The accurate prediction of the Upper Troposphere and Lower Stratosphere (UTLS) environment is critical to the success of US Air Force operations. The weapon, reconnaissance, and communication systems may be adversely affected by upper tropospheric ice clouds, high impact optical turbulence (OT) and clear air turbulence (CAT) layers in the UTLS region. Non-homogeneous, anisotropic, shear-stratified flow computations in the UTLS require that a fine mesh be used to encompass all pertinent multiscales. This, coupled with stiff velocity and temperature gradient profiles, presents significant challenges for nesting and adaptive gridding. Our approach is based on vertical nesting and adaptive vertical gridding in nested mesoscale WRF/microscale codes. The inner nest of WRF (1 km grid in the horizontal, 150 levels in the vertical) is coupled with a sequence of embedded microscale nests, both horizontally and vertically. The fully three-dimensional, moist, compressible, non-hydrostatic Navier-Stokes equations are solved with a stretched, adaptive grid in the vertical.
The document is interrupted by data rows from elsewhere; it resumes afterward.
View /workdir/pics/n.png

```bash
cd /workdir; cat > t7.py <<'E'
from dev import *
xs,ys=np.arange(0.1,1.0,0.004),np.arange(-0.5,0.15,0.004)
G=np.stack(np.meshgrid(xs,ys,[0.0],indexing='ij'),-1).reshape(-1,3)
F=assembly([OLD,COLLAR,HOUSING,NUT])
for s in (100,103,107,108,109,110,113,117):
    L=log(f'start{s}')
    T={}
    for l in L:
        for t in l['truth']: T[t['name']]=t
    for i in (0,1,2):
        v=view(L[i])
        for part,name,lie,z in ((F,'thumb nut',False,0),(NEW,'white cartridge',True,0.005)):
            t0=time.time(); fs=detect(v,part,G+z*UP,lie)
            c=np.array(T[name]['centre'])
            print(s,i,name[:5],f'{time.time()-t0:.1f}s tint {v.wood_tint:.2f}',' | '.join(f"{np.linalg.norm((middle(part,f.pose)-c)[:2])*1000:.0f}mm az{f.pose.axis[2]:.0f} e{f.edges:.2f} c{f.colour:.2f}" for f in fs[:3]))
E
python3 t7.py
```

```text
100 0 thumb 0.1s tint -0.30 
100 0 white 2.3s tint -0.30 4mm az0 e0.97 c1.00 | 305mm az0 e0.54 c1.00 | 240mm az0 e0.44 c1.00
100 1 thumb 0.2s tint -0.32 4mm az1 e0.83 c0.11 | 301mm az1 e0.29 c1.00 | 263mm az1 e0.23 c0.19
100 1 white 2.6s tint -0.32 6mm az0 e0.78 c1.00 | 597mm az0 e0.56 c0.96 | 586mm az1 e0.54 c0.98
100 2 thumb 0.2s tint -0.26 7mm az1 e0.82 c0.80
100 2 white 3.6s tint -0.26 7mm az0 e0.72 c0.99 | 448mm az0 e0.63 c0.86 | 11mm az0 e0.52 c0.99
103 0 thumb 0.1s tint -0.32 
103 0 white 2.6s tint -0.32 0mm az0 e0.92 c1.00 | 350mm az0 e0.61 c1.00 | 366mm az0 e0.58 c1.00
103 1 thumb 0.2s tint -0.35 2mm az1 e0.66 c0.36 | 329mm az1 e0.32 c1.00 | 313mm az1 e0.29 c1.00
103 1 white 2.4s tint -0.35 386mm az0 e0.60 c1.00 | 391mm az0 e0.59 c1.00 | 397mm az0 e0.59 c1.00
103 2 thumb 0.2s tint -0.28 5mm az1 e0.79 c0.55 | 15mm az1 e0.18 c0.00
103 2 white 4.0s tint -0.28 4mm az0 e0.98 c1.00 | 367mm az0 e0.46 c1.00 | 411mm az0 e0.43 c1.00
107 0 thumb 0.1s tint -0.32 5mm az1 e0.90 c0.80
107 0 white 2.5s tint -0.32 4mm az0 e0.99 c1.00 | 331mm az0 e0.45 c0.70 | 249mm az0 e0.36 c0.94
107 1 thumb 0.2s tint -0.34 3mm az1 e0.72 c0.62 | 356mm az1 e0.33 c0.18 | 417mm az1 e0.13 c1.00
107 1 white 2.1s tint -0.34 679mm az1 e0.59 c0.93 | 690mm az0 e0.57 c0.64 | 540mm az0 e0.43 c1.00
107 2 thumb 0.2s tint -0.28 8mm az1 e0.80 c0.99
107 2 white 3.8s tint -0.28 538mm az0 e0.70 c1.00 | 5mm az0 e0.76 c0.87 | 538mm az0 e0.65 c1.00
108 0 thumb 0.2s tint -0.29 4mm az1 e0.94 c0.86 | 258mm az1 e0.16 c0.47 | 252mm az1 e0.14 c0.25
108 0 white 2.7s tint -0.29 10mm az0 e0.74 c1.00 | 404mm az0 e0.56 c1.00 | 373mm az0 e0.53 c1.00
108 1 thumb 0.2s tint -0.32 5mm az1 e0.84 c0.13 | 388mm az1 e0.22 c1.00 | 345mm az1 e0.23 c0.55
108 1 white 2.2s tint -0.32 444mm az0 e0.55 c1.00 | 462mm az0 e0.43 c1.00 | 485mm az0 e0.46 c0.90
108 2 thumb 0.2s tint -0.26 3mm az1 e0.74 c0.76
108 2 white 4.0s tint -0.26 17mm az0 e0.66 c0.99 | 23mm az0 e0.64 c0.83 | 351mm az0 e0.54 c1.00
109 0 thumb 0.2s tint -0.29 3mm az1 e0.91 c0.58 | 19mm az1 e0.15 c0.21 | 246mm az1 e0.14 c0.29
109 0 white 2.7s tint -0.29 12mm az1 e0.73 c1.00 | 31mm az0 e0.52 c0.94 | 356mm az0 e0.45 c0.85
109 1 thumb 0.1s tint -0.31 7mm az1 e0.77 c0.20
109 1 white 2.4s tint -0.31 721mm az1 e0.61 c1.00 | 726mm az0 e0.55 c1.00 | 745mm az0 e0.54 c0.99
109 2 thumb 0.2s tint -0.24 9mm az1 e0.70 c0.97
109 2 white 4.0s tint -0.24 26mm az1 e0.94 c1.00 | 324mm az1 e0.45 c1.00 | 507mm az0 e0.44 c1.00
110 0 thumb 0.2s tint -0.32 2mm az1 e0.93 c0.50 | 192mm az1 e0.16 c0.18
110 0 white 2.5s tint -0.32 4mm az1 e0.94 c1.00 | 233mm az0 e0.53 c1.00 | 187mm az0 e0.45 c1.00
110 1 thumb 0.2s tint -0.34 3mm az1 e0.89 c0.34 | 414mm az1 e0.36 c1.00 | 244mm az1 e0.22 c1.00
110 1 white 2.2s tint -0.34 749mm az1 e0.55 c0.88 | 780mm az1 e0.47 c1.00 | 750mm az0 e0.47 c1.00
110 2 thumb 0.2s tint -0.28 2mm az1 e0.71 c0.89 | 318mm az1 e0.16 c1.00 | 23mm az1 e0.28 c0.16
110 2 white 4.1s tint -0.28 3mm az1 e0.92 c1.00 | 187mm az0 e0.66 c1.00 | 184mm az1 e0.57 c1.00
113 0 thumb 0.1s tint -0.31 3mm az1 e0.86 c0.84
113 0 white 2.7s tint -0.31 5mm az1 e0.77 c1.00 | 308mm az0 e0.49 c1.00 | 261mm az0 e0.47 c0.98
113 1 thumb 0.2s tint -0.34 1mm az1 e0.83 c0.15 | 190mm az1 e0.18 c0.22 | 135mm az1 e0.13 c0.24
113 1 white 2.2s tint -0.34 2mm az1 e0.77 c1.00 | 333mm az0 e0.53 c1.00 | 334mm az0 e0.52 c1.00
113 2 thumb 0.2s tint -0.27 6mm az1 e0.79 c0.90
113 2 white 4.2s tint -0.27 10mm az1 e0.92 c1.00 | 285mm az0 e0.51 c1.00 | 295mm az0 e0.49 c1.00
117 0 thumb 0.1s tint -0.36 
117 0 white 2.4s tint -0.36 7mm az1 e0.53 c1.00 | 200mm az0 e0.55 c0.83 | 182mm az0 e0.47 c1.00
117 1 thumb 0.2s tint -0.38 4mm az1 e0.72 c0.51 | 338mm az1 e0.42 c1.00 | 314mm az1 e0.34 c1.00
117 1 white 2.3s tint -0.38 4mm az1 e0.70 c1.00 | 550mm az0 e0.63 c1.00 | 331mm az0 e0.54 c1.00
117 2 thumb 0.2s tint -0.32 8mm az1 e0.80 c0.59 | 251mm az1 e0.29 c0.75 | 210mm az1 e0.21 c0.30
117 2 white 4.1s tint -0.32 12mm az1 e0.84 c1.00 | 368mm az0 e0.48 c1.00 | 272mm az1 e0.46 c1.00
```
An adaptive, staggered grid mesh is used in the vertical, with a grid spacing down to a few meters in the UTLS region. For nesting, both lateral and vertical boundary conditions are treated via relaxation zones where the velocity and temperature fields are relaxed to those obtained from the WRF inner nest. Temporal discretization uses an adaptive time-split integration scheme and the Thompson microphysics parameterization scheme. This methodology is applied to the analysis of field data from recent campaigns of measurements. Our real case simulations are based on real initial and boundary conditions from high resolution T799 L91 ECMWF analysis data.